О происхождении термина «ябетник» в XIX в. была высказано убедительное предположение: этот термин представляет собой ославяненное германское слово, означающее должностное лицо: Aembed ( гот .) – должность, Embede ( дат .) – должность, Ambtman ( нем .) – служитель [181]. Эта точка зрения разделяется и современными филологами [182]. По мнению П. Н. Мрочек-Дроздовского, «ябетники» являлись не земскими общинными, но княжескими «соками», в противном случае они удержали бы славянское название, как в южнорусских и западнорусских землях, где в Судебнике Казимира и I Литовском Статуте упоминается «сок» [183]. Н. А. Максимейко полагал, что «ябетники» в качестве княжеских чиновников выступали лишь на Севере в Новгороде [184], однако такой взгляд представляется спорным. М. Ф. Владимирский-Буданов приводил Витебский привилей 1503 г., из которого явствует, что «ябетники» – «ябедники» являлись должностными лицами и в это время, причем их должность носила общественный характер. В случае злоупотребления со стороны чиновников наместнику предписывалось избирать в «подвойские» и «ябедники» «добрых людей», которые бы мещанам «любы были» [185]. Мы видим, что «ябедник» обладал здесь достаточно высоким правовым статусом и являлся не государственным, но связанным с городским самоуправлением чиновником. К началу XVI в. относятся известия и о смоленских «ябедниках», речь о которых пойдет ниже.
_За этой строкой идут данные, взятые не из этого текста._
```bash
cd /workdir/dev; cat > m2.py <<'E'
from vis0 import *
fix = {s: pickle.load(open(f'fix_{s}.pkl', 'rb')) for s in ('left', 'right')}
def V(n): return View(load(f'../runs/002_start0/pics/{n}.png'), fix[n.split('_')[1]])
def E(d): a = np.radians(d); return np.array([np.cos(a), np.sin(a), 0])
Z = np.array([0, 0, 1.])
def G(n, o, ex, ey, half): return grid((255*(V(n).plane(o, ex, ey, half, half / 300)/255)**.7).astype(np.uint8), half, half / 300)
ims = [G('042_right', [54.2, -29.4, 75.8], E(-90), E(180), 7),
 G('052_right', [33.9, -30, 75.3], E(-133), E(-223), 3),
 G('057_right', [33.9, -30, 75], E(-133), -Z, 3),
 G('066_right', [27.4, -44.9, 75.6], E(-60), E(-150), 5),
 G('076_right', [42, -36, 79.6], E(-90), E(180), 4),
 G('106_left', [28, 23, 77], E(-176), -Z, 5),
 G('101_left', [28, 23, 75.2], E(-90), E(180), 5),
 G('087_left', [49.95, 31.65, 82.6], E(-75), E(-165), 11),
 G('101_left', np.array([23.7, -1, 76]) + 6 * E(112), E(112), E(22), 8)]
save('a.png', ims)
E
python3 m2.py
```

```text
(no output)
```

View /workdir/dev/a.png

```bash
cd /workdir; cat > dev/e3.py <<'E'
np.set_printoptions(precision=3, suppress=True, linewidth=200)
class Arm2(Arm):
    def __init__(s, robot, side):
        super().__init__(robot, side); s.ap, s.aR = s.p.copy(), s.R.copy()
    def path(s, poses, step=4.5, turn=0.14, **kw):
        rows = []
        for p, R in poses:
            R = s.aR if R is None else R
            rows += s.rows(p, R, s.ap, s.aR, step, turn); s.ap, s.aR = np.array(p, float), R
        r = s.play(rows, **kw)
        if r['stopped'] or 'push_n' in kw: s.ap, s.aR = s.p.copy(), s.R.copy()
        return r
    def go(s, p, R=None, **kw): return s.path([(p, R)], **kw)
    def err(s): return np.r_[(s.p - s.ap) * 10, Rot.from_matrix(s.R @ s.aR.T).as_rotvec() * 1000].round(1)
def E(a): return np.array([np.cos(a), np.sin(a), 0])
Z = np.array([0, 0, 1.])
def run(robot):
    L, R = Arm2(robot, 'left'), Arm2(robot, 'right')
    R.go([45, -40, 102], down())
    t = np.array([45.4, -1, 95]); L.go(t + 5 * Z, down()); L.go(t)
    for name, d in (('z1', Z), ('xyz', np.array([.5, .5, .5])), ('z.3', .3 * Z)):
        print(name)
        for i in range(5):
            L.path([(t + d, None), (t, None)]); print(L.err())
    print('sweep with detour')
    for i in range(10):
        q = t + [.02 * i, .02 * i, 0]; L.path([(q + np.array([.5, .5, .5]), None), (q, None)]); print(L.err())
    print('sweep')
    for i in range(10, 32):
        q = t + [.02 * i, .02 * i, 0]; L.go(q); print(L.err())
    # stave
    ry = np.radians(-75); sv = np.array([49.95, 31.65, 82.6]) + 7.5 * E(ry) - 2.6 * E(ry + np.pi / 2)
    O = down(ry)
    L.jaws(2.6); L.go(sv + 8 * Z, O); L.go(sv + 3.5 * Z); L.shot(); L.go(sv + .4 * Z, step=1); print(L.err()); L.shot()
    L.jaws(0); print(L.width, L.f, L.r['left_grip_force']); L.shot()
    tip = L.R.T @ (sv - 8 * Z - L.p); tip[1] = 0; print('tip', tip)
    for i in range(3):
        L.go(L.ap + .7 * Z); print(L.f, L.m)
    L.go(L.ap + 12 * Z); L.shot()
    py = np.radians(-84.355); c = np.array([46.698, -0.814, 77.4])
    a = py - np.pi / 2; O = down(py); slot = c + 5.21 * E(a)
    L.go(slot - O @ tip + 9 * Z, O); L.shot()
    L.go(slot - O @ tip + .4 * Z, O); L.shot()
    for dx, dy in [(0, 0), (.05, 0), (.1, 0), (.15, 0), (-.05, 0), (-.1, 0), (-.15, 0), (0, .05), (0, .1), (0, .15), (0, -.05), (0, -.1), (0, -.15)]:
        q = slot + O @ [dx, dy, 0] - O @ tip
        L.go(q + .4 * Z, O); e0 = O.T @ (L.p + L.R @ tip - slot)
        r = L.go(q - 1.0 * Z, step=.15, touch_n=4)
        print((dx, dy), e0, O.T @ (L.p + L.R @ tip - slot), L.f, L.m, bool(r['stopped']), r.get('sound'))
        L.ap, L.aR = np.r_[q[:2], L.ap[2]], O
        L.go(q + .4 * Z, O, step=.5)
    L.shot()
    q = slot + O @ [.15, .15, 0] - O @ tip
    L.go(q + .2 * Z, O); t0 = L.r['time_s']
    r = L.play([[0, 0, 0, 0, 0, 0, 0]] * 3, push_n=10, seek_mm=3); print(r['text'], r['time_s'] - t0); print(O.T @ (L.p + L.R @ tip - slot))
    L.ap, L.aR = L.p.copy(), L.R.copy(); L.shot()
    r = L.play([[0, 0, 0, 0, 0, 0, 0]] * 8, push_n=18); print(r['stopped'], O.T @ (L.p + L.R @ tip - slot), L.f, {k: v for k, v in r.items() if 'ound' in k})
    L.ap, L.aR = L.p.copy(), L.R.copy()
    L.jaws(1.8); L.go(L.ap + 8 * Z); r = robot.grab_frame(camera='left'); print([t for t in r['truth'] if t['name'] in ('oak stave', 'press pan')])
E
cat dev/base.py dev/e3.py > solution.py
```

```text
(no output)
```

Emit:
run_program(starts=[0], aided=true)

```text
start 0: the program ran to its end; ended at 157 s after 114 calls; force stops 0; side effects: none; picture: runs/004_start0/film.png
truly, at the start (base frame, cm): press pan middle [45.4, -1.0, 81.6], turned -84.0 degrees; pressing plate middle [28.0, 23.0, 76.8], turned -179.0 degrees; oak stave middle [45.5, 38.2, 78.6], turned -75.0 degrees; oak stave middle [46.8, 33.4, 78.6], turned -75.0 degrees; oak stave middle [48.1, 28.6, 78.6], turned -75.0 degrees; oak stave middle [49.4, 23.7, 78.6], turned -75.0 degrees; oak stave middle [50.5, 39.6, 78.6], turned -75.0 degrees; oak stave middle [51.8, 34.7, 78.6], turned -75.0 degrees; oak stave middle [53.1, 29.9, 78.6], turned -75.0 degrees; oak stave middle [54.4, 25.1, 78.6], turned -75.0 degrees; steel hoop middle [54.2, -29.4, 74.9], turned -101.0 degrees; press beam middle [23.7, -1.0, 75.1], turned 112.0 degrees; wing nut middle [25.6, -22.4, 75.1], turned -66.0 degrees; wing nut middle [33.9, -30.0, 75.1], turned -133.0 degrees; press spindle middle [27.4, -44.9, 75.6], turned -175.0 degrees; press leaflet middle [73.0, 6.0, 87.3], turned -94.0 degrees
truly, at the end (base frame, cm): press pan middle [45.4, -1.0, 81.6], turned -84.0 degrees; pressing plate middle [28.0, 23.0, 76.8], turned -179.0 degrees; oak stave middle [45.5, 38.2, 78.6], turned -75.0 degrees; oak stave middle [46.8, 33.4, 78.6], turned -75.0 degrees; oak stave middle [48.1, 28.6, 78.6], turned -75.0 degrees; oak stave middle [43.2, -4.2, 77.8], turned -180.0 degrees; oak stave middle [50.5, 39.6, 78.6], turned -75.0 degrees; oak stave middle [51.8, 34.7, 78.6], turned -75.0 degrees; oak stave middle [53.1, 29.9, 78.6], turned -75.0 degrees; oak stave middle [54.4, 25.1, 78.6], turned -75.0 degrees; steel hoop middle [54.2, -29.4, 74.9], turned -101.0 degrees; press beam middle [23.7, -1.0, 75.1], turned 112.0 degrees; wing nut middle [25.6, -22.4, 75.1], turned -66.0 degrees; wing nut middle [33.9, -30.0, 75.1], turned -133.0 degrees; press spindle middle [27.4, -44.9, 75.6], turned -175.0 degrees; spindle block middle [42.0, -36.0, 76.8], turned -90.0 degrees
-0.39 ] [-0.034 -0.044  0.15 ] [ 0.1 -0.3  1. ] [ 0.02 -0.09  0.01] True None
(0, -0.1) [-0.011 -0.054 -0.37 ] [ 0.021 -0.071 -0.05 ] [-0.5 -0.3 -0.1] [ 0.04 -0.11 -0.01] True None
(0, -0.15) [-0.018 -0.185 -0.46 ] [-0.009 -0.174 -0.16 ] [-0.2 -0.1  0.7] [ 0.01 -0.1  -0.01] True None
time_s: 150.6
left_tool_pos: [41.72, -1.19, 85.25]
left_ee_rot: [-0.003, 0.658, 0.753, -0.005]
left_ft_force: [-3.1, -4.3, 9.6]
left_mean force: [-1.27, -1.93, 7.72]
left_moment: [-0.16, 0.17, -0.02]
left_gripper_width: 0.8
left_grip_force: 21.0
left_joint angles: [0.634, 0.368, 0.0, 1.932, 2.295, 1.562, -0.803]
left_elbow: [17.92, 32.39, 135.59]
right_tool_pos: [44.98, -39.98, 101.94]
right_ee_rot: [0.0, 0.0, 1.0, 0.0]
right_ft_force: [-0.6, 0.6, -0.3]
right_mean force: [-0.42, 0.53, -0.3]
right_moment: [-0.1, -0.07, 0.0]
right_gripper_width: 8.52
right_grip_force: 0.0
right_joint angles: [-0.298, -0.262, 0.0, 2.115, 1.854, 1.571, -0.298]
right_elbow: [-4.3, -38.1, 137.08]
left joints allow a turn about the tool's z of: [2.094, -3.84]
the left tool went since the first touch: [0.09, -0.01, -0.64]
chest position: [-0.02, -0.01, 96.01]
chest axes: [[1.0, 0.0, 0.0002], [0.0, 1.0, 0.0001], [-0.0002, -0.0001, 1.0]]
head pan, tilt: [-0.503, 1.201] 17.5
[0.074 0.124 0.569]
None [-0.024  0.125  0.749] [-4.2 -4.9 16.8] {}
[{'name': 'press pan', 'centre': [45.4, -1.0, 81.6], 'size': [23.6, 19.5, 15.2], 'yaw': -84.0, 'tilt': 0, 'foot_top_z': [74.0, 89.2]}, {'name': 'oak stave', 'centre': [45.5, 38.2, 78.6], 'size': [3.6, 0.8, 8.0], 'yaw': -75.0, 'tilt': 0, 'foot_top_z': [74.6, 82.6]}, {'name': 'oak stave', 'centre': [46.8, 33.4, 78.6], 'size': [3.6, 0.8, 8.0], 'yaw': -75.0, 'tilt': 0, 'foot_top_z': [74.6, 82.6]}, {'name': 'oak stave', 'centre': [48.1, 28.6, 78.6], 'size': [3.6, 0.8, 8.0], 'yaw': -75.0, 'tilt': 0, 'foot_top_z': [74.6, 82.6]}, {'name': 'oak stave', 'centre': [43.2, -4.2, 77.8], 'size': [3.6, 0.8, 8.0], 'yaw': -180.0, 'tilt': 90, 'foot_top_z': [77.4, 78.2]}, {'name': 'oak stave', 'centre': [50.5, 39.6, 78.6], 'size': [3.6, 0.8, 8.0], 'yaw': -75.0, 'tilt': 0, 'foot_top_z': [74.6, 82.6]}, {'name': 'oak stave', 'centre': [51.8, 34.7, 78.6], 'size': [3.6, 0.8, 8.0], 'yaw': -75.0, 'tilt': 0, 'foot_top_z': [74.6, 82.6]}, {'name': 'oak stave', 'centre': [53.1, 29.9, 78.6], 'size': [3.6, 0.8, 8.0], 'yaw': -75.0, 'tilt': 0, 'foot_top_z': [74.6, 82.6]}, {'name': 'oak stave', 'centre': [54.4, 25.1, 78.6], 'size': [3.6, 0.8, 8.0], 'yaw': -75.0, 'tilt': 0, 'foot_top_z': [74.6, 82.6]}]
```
Упоминаются «ябетники» и в новгородских берестяных грамотах. Несмотря на их скудные свидетельства, грамоты позволяют дополнить представления о них. Так, в грамоте № 235 (XII в.) некто Судита жалуется, что на него наслали «ябетника дова и пограбила мя в братни долг» [186]. Речь здесь идет, по-видимому, о «грабеже», как конфискации с санкции судебных властей. На «ябетников» возлагались, таким образом, судебно-исполнительные функции, что вполне соответствует юридическому порядку того времени, при котором не было четкого разделения судебной и исполнительной властей.
Грамота № 421 (середина XII в.) содержит выражение «пошлю ябетника». Приведем ее текст: «От Боряте к Нежилу. Поиди сыну домовь, свободне еси. Пак ли не идеши, послоу на тя ябетник, я заплатил 20 гривн, а ты свободен» [187]. В более ранней грамоте № 12 (первая половина XII в.) из Старой Руссы присутствует та же формула – сохранились слова «а я солю ябетенике» («а я шлю ябетника») [188]. На этом данные берестяных грамот о «ябетниках» исчерпываются.
Однако эти свидетельства дают основание предположить, что «ябетники» выступали и как частные поверенные, действовали не только лишь как агенты государственной княжеской власти, но и как представители частных лиц («я шлю ябетника») [189]. Это может свидетельствовать о том, что «ябетники» в Новгороде могли быть как княжескими, так и общественными служителями, что соотносится со сведениями о полицких «прокураторах» и «соках».
Близкие аналогии такого порядка являет собой и Псковская Судная грамота. В качестве примера можно привести ст. 25, в которой говорится о вызове обвиняемого на суд особым лицом – «позовником». «Позовник» – либо княжий, либо псковский служитель, либо частный человек, нанятый истцом за свой счет [190]. И. П. Старостина пишет, что и западнорусский «cок» «…не был урядником, но человеком, пользующимся общественным доверием, которого пострадавший нанимал за свой счет для отыскивания пропавшего» [191].